――――喉元過ぎれば熱さを忘れる、ね。
綱吉は内心そう呟いて、冷めた苦いコーヒーを飲み干した。
触れた指先に、そっと
ボンゴレ十代目と情報部主任との臨時会議、もとい情報交換。議題は先日起こった不穏な小競り合いについて。
ハルと二人きりでの打ち合わせ、と言えば聞こえはいいが、その内容たるや暗鬱な気分になること請け合いである。
決して愉快ではない時間を過ごすこと数時間に及び――――幾許かの結論を出せた綱吉は、そっと溜息を吐いた。
向かいに座った彼女もまた、安堵の表情を浮かべ資料を纏めている。………後はこちらで動くだけだ。
無理矢理にでも時間を作って早く皆に報告しないと―――。
綱吉はそう思考を巡らせながら、新しいお茶を淹れますね、と席を立ったハルの姿を目で追う。
(………。……それにしても)
どうも最近、周囲が煩い。以前ほど表立っているわけではないものの、少し動きが活発化している。
毎日提出される書類の間にさり気なく挟まれた、どこかの令嬢の情報だとか。
幹部連中の言葉の端々に感じる、何か。別に正妻でなくとも構わない―――そんな声が聞こえてきそうな。
眠気覚ましにと最初に渡されたコーヒーを一口含み、嚥下すると、嫌な苦みが広がった。
ハルを人生のパートナーにするという選択は、上層部ならば既に誰もが知るところであろう。
危険を避けるため公示は控えているものの、噂が広がるのは止められない。
ゆえにその時リボーンには大活躍してもらったのだ。血筋だなんだと頭の固い、年寄り連中には特にしっかりと。
あれだけ念入りに脅しておいたのに、今更何を言い出すんだあの連中は?まったく。
いい機会だし、この辺りでもう一度釘を刺しておこうか。ついでにどこか抉ってみるのもいいかもしれない。
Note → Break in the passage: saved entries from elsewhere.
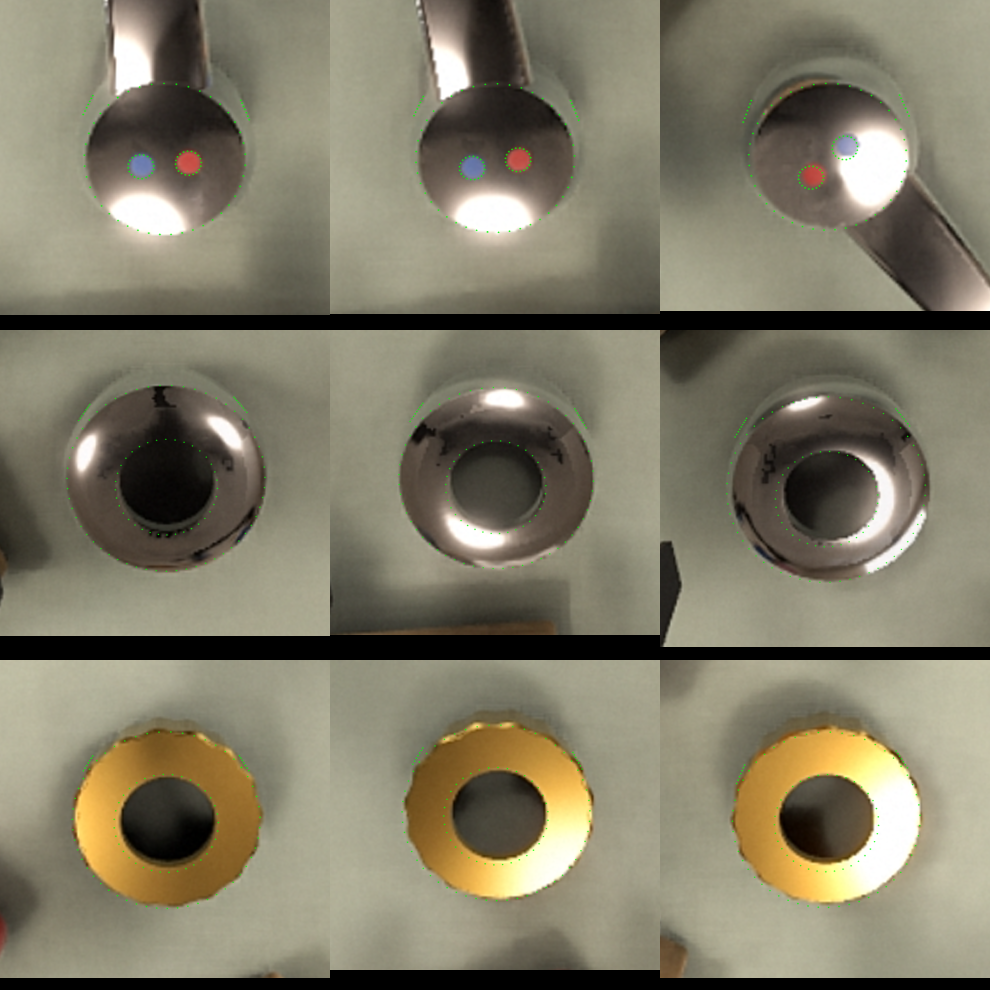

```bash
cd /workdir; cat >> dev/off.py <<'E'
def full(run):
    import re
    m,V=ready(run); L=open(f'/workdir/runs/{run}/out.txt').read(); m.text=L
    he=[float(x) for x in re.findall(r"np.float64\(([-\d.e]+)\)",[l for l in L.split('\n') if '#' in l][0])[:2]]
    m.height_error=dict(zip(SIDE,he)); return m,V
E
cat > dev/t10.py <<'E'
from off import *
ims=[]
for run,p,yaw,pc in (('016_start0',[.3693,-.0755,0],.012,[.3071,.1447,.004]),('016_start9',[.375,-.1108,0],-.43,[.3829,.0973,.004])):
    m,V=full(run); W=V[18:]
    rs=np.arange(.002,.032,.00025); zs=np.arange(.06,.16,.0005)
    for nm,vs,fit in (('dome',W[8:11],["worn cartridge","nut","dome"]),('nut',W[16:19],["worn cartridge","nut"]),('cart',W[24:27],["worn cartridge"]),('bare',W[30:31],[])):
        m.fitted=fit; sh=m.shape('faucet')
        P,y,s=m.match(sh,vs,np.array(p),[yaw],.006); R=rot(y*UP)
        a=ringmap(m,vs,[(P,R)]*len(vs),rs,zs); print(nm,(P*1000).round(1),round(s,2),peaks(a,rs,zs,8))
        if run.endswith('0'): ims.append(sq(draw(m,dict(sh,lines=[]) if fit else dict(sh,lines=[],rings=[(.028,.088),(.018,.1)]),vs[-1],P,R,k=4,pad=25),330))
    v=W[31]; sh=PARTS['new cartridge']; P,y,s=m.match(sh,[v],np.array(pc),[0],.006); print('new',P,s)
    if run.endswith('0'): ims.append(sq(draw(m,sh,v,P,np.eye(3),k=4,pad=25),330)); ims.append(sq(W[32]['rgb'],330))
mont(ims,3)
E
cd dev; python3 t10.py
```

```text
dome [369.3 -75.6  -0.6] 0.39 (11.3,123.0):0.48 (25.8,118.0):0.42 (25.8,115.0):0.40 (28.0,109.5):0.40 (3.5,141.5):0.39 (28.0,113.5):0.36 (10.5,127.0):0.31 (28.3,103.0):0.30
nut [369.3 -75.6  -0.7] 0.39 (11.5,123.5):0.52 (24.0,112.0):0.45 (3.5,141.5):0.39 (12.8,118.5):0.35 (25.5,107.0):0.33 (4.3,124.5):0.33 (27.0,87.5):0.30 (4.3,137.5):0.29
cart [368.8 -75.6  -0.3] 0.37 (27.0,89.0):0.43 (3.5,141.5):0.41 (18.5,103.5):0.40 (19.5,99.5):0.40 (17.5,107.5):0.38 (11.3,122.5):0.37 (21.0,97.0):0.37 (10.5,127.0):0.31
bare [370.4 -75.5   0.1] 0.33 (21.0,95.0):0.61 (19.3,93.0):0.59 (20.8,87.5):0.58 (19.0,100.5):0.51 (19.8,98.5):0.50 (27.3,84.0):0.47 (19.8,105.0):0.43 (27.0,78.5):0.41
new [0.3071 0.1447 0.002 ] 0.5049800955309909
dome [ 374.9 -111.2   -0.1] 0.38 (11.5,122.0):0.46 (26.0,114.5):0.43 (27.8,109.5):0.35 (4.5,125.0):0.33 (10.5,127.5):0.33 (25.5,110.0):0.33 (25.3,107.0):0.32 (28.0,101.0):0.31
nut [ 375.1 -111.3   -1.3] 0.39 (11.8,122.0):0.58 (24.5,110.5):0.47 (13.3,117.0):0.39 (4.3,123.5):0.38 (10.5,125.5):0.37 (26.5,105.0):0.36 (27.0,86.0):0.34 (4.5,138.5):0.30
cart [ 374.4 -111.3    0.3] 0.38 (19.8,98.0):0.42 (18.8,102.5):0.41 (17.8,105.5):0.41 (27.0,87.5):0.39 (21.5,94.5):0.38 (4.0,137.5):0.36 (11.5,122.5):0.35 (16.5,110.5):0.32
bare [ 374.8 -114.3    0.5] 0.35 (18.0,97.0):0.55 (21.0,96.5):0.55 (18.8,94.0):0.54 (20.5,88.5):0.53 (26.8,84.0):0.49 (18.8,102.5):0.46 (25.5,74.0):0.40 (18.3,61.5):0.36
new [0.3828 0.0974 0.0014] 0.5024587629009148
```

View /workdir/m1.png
何か面白いことが出てくるかも―――と些か不穏なことを考えつつ、綱吉は目を閉じる。
こぽこぽと優しく湯を注ぐ音。次第に広がる慣れた香りと、微かに聞こえる彼女の鼻歌。
ハルが心を預けてくれていると確かに感じられる、時間。些細なことの積み重ねが大切な思い出になっていく。
(好き、なんだよなあ……)
だから触れたい。いつの時でも。そう思った綱吉は、音を立てないよう注意しながらハルへと近付く。
お湯を注ぎ終わりポットから手を離した瞬間を見計らって。背後からそっと、こめかみの辺りに指先を伸ばして――――
そのままわざとらしいほどにゆっくりと耳朶をなぞり、首筋に触れてからそっと手を離した。
「っふぇあ?!な、ツナさ、」
「…………っ……!……いや、ゴミ。ついてたよ」
「あ、そ、あありがとうございます……っ!」
なんて声を出すかな、もう。ありもしないゴミを捨てる振りをして、綱吉はこみ上げる笑いを噛み殺す。
本当に誰も分かっちゃいないんだ。胸の底から溢れてくるこの感情が、どんなに深くて重いものかってこと。
目の前で羞恥に震えている、こんなにも愛しい存在を――――どうして手放したりできる?
「もう少しであの、紅茶入りますからもう少し待っててください、あのっ」
「うん。分かってるって」
「どこがですか!いいですかツナさん、机の方で待っ――――」
「……ここで待つよ。駄目?」
「…………うぅ。卑怯、です……」
他の誰でもない、彼女にだけ注ぐこの想いの丈を全て伝えきるなんて、一生かけても時間が足りるかどうか。
だからまあ―――とりあえず。
その赤く染まった耳にくちづけでもしてみようか。